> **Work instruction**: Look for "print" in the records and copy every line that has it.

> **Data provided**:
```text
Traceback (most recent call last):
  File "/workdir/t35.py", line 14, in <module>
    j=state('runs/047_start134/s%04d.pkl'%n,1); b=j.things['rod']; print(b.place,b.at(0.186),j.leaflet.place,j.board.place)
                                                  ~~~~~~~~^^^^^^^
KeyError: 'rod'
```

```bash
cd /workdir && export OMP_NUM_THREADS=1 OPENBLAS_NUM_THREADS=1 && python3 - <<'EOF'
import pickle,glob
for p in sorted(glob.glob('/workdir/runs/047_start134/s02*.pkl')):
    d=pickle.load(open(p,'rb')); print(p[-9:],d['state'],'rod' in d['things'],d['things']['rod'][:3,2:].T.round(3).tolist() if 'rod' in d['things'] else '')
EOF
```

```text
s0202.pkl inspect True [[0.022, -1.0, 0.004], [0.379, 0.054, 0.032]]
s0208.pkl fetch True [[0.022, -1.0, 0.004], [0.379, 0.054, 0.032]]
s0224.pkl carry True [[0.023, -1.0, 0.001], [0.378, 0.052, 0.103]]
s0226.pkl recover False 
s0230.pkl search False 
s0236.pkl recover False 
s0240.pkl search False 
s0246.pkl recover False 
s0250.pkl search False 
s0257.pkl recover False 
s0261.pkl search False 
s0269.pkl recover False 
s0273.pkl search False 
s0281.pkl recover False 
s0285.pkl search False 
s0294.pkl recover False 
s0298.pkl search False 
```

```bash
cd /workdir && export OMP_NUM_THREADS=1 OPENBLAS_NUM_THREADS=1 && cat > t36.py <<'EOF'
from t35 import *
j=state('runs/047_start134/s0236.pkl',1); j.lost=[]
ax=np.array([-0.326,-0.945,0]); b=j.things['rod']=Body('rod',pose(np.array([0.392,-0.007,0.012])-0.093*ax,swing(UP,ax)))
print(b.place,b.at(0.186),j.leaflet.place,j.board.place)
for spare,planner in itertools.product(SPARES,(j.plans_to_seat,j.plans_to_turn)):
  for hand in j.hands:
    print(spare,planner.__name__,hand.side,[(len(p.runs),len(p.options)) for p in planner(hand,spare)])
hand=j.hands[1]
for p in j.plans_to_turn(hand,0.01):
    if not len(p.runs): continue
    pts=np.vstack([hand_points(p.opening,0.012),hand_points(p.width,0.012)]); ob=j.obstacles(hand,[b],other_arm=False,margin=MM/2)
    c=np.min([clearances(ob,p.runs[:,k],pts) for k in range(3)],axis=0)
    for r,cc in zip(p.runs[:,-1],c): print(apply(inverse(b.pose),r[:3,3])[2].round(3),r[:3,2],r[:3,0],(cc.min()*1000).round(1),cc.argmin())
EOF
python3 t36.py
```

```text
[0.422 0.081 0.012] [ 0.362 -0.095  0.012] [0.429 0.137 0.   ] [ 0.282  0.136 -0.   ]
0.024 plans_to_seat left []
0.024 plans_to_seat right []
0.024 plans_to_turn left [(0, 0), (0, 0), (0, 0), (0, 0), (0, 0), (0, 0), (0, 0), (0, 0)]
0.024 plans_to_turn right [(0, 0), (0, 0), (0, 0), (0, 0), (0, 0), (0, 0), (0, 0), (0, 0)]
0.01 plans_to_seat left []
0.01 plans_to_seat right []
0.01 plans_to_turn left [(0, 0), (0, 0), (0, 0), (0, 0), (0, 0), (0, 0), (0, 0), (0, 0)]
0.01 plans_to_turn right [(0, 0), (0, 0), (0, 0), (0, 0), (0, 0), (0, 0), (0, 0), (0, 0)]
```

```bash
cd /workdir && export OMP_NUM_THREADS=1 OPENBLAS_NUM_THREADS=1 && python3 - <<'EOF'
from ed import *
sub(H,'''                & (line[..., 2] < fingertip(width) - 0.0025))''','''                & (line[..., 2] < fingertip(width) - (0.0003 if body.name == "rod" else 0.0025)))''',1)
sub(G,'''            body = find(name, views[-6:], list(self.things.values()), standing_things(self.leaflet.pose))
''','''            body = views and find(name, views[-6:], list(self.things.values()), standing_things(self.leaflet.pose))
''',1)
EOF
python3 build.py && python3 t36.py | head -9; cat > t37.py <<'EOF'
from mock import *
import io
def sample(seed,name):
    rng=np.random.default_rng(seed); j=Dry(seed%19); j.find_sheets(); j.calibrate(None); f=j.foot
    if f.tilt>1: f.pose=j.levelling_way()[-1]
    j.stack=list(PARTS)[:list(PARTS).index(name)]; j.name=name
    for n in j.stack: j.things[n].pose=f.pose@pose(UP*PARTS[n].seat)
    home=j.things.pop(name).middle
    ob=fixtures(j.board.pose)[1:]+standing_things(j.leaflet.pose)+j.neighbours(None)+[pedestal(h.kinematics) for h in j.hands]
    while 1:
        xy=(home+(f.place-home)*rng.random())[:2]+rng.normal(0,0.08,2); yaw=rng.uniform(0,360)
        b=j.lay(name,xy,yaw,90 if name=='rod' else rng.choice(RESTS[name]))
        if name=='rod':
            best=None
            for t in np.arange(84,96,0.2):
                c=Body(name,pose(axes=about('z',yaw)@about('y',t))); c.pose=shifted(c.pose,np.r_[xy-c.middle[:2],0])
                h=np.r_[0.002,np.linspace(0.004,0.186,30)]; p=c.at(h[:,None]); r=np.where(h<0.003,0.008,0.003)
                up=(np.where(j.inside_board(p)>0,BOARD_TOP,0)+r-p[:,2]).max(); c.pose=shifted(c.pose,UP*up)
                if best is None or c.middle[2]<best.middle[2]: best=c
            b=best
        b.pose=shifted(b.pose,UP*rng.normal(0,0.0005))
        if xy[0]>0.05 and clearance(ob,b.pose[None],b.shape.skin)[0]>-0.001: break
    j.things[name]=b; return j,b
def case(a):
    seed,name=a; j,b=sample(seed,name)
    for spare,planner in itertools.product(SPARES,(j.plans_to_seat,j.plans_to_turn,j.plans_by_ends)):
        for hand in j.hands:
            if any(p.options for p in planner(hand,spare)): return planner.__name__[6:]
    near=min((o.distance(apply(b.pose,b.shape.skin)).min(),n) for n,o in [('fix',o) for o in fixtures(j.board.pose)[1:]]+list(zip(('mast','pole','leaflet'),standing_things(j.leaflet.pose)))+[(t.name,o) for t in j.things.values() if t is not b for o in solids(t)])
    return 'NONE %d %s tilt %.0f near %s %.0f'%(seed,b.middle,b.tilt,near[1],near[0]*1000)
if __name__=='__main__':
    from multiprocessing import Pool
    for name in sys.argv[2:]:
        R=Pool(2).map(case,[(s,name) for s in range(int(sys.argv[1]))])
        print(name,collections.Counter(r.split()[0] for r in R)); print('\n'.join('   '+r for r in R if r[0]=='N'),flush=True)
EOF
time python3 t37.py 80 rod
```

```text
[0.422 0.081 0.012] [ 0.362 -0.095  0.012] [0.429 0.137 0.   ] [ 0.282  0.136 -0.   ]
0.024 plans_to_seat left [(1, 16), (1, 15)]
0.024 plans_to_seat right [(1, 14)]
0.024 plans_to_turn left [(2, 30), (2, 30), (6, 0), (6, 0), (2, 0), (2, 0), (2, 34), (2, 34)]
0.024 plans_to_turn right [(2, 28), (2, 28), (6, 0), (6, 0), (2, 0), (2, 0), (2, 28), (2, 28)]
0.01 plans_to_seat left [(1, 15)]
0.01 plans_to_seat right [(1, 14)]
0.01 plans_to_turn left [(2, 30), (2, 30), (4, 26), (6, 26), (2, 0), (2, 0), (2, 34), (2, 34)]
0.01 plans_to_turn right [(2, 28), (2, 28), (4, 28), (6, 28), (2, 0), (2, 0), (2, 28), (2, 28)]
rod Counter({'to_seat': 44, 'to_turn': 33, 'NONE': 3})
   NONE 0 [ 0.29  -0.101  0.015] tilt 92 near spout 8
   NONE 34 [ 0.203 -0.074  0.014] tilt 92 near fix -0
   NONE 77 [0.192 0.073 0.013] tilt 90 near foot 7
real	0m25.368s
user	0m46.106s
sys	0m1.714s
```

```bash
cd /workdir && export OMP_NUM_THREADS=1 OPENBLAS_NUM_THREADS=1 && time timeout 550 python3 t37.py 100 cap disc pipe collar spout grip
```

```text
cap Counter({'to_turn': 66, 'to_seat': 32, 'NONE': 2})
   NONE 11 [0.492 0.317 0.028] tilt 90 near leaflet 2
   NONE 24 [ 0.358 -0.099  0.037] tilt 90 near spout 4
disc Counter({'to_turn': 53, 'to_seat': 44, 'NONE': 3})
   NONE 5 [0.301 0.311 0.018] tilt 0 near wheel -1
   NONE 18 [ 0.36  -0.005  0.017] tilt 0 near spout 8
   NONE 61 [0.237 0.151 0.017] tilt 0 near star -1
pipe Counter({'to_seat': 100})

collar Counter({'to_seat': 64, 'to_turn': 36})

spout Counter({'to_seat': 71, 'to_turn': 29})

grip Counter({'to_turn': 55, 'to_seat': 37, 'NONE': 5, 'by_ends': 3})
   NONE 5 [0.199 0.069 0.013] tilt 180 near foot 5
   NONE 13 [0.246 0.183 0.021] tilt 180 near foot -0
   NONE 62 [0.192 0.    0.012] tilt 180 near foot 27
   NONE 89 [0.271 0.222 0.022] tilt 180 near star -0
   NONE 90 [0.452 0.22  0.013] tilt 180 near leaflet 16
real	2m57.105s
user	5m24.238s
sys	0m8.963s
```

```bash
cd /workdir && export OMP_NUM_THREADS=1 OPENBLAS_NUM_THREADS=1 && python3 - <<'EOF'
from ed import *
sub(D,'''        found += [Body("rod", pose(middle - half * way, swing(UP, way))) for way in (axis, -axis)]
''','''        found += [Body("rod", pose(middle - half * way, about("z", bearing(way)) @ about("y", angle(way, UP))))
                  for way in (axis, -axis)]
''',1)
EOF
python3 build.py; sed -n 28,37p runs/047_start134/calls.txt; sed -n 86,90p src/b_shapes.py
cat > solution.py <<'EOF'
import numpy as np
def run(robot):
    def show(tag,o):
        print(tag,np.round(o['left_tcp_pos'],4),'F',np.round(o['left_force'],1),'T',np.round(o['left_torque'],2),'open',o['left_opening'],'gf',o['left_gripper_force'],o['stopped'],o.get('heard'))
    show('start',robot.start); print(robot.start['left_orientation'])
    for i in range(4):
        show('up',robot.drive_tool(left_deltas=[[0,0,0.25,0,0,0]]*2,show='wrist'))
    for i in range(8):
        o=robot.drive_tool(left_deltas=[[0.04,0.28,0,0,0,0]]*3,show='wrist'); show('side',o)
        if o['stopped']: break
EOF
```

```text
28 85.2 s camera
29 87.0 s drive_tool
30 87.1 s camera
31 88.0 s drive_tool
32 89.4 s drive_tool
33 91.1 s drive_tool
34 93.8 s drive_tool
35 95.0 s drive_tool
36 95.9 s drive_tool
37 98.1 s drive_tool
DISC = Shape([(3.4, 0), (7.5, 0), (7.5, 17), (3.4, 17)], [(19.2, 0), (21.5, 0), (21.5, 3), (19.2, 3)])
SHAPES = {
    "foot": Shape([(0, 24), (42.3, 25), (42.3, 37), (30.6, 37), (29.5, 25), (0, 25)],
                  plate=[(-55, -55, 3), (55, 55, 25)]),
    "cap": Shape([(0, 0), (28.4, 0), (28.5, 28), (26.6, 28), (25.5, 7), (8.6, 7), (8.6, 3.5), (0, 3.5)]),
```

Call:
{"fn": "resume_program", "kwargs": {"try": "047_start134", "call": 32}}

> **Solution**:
    j=state('runs/047_start134/s%04d.pkl'%n,1); b=j.things['rod']; print(b.place,b.at(0.186),j.leaflet.place,j.board.place)
    d=pickle.load(open(p,'rb')); print(p[-9:],d['state'],'rod' in d['things'],d['things']['rod'][:3,2:].T.round(3).tolist() if 'rod' in d['things'] else '')
print(b.place,b.at(0.186),j.leaflet.place,j.board.place)
    print(spare,planner.__name__,hand.side,[(len(p.runs),len(p.options)) for p in planner(hand,spare)])
    for r,cc in zip(p.runs[:,-1],c): print(apply(inverse(b.pose),r[:3,3])[2].round(3),r[:3,2],r[:3,0],(cc.min()*1000).round(1),cc.argmin())
        print(name,collections.Counter(r.split()[0] for r in R)); print('\n'.join('   '+r for r in R if r[0]=='N'),flush=True)
        print(tag,np.round(o['left_tcp_pos'],4),'F',np.round(o['left_force'],1),'T',np.round(o['left_torque'],2),'open',o['left_opening'],'gf',o['left_gripper_force'],o['stopped'],o.get('heard'))
    show('start',robot.start); print(robot.start['left_orientation'])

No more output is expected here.